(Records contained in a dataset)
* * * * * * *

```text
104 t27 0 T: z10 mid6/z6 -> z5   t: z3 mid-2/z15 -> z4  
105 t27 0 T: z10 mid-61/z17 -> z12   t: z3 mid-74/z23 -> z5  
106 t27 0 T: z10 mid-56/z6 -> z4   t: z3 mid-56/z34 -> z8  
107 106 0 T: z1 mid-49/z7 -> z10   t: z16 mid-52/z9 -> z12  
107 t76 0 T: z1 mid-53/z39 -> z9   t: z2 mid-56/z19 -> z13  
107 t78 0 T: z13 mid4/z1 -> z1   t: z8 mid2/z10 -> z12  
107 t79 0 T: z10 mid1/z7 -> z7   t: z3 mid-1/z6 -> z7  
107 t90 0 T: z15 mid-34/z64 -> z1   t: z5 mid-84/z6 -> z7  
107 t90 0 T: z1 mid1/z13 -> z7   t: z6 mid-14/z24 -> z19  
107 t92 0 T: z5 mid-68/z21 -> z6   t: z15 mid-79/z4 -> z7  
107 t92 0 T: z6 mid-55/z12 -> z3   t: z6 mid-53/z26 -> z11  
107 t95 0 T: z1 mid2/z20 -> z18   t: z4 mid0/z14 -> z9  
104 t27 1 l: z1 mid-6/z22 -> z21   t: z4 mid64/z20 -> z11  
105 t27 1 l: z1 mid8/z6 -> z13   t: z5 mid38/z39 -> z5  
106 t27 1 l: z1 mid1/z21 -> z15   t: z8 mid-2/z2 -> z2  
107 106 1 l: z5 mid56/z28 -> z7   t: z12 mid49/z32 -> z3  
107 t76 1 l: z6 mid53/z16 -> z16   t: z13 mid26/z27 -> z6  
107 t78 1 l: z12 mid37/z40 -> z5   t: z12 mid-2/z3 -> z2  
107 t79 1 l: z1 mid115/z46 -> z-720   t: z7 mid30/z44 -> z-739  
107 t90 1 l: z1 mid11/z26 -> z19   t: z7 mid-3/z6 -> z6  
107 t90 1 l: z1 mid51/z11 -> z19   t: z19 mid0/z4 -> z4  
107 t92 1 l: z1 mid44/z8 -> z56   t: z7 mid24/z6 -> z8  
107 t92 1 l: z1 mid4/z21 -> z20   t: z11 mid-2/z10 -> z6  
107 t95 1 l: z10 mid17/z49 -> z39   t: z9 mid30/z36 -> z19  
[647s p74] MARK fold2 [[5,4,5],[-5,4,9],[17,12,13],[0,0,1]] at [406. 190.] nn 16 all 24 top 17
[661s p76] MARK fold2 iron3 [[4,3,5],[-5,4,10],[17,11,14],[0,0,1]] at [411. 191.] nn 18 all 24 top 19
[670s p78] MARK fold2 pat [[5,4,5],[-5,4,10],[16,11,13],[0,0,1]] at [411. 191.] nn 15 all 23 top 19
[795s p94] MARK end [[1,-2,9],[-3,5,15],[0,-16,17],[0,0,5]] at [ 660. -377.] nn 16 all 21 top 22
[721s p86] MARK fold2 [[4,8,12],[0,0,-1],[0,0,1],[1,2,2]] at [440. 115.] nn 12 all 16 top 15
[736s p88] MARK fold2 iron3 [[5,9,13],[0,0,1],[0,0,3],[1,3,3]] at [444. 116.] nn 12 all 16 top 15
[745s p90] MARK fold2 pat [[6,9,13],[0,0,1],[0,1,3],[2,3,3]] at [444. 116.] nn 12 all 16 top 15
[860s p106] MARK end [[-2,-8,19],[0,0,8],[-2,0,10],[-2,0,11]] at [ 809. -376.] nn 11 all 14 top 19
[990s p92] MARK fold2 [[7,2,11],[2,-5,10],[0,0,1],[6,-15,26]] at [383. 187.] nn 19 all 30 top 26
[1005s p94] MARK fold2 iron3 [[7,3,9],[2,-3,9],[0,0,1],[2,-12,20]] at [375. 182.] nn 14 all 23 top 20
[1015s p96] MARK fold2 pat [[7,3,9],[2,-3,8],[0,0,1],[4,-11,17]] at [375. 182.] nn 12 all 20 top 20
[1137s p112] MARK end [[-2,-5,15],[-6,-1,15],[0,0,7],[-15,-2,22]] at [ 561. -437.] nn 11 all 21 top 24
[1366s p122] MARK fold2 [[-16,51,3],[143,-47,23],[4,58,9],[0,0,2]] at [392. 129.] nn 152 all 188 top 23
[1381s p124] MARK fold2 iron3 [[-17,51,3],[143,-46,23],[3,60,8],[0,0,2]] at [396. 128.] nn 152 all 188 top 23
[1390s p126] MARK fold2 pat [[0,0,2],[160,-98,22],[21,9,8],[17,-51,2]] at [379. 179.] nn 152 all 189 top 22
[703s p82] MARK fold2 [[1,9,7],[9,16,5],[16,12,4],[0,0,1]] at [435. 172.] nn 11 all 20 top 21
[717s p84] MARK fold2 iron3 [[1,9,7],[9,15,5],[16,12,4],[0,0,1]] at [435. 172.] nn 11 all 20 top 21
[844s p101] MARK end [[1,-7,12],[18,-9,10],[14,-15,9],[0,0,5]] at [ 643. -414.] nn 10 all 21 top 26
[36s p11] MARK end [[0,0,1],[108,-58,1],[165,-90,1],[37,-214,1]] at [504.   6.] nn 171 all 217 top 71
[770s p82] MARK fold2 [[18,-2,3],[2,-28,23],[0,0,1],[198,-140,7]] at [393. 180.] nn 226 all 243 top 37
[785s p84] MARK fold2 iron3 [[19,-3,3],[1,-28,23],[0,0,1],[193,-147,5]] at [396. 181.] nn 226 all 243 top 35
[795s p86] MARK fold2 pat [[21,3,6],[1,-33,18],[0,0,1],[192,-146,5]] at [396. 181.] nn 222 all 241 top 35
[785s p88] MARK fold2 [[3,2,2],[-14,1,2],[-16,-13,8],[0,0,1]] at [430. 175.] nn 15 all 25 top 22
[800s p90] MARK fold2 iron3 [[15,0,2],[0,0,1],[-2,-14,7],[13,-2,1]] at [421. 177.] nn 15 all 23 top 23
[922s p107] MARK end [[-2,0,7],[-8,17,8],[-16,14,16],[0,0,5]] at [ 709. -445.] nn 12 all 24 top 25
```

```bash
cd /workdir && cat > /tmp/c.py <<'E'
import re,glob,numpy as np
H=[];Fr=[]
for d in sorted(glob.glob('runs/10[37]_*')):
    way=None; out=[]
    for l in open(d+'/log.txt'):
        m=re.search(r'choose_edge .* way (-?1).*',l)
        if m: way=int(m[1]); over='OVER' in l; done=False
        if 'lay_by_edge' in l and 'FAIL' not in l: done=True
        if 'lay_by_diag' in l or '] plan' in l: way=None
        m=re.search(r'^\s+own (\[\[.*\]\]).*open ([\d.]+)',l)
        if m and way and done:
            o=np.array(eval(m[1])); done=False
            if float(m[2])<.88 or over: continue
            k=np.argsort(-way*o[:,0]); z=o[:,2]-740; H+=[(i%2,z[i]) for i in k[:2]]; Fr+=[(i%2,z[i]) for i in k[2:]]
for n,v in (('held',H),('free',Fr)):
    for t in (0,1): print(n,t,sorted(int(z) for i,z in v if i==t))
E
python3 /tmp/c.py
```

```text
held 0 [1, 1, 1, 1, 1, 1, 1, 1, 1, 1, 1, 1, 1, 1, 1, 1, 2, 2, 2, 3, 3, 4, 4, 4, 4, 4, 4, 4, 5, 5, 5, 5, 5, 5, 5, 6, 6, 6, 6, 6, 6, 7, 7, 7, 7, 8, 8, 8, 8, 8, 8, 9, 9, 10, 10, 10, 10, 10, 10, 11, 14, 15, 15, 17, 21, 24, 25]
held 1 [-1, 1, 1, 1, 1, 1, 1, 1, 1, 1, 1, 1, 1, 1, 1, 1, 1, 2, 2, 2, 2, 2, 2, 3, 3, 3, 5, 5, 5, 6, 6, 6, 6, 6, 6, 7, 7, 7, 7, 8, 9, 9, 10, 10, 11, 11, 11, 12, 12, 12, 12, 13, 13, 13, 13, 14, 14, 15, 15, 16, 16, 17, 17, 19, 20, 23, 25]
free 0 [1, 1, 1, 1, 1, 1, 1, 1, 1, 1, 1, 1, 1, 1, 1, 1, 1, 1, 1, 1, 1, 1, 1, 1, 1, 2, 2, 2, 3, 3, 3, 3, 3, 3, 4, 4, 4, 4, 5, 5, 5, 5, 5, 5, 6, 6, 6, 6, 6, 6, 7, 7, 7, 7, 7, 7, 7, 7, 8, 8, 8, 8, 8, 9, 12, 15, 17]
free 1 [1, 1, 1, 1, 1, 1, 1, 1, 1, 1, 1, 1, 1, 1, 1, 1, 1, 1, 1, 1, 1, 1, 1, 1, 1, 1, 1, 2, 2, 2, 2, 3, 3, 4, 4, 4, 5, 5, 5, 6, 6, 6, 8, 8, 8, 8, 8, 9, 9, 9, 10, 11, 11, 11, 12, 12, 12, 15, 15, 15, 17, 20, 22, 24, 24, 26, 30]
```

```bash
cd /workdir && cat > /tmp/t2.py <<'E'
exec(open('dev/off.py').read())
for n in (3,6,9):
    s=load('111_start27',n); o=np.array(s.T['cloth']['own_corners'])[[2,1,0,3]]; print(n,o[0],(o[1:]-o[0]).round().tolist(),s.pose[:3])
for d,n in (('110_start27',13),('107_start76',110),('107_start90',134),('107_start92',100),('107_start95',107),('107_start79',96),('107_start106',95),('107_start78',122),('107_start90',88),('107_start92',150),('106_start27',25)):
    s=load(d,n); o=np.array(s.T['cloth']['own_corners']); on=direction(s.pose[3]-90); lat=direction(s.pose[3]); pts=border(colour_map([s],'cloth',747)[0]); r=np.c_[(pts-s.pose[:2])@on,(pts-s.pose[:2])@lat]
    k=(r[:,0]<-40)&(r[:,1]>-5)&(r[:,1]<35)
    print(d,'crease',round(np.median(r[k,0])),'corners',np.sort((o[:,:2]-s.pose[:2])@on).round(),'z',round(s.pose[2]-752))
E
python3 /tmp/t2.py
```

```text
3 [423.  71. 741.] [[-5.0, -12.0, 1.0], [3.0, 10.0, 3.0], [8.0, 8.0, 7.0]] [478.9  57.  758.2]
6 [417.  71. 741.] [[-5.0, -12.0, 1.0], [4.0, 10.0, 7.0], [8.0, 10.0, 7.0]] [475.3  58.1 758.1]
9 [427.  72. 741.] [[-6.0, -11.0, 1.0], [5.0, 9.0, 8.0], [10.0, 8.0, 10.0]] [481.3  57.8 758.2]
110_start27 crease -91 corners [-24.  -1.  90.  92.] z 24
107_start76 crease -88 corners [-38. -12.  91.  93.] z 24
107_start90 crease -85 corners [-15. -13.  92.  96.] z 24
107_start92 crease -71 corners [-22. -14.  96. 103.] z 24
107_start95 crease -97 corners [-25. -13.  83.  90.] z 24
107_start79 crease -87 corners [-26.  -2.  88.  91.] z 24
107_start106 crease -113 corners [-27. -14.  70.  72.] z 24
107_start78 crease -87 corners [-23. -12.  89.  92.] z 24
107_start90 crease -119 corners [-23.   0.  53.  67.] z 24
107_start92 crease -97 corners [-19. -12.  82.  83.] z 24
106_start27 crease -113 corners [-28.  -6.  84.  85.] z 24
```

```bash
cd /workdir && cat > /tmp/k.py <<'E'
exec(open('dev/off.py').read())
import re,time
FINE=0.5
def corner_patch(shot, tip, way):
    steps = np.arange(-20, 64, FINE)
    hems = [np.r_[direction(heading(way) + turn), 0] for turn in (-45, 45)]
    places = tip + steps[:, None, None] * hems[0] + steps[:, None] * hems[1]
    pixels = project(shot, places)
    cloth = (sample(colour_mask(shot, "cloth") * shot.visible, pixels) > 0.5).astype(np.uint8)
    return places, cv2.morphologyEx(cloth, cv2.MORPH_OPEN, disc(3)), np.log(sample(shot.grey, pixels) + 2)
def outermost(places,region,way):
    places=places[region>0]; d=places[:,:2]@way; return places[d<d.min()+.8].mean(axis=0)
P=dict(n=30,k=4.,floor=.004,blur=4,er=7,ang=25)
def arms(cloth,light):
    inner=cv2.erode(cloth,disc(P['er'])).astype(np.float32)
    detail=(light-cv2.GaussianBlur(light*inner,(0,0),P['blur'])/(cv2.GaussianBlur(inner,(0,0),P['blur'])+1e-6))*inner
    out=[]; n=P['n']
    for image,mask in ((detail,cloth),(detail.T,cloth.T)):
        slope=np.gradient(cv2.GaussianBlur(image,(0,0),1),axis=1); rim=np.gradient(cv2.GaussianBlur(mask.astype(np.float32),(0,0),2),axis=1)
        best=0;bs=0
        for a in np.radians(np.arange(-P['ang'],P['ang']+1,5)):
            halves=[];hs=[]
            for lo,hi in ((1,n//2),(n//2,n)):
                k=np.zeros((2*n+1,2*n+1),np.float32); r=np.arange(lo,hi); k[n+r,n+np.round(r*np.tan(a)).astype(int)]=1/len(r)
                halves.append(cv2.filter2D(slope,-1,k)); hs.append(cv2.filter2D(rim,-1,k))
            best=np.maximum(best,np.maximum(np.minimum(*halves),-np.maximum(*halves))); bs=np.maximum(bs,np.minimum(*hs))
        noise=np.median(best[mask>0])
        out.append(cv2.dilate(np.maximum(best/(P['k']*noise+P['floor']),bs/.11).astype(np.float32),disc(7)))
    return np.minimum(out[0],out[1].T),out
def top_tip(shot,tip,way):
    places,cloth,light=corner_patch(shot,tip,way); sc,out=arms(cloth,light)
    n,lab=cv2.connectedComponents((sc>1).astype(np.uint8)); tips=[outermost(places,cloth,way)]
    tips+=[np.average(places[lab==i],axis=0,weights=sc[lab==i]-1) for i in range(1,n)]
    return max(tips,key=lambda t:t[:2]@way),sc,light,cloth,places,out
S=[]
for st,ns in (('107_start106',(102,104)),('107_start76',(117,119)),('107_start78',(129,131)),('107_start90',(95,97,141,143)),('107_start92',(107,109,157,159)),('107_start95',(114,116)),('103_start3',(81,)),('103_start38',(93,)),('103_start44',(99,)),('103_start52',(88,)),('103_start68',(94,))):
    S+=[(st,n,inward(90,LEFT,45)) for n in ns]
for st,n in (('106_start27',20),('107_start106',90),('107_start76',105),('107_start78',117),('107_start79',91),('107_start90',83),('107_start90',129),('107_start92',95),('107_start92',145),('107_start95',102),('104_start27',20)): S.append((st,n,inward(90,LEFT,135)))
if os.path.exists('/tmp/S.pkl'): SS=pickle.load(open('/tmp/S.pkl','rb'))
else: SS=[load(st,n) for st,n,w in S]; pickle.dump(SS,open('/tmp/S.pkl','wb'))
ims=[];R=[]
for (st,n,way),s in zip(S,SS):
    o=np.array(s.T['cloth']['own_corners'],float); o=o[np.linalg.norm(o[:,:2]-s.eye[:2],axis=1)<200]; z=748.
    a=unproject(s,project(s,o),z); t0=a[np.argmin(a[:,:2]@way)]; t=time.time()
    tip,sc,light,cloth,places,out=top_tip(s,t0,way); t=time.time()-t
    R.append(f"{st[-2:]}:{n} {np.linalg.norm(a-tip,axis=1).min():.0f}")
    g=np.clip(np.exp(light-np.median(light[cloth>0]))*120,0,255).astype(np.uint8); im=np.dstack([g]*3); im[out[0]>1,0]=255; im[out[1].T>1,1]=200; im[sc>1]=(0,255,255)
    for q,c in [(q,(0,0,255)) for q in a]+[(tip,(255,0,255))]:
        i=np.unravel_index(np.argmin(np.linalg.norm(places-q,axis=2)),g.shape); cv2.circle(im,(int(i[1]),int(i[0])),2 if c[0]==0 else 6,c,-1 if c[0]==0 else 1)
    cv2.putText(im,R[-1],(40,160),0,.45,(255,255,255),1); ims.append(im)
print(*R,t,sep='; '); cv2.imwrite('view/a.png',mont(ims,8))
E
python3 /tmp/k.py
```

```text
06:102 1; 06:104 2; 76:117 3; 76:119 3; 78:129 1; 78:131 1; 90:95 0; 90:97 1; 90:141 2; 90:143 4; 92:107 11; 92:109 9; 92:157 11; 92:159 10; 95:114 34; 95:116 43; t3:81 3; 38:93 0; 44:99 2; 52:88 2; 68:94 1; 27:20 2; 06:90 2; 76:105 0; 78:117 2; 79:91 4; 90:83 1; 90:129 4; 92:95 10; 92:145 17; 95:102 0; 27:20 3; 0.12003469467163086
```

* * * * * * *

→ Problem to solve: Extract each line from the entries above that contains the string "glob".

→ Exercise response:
import re,glob,numpy as np
for d in sorted(glob.glob('runs/10[37]_*')):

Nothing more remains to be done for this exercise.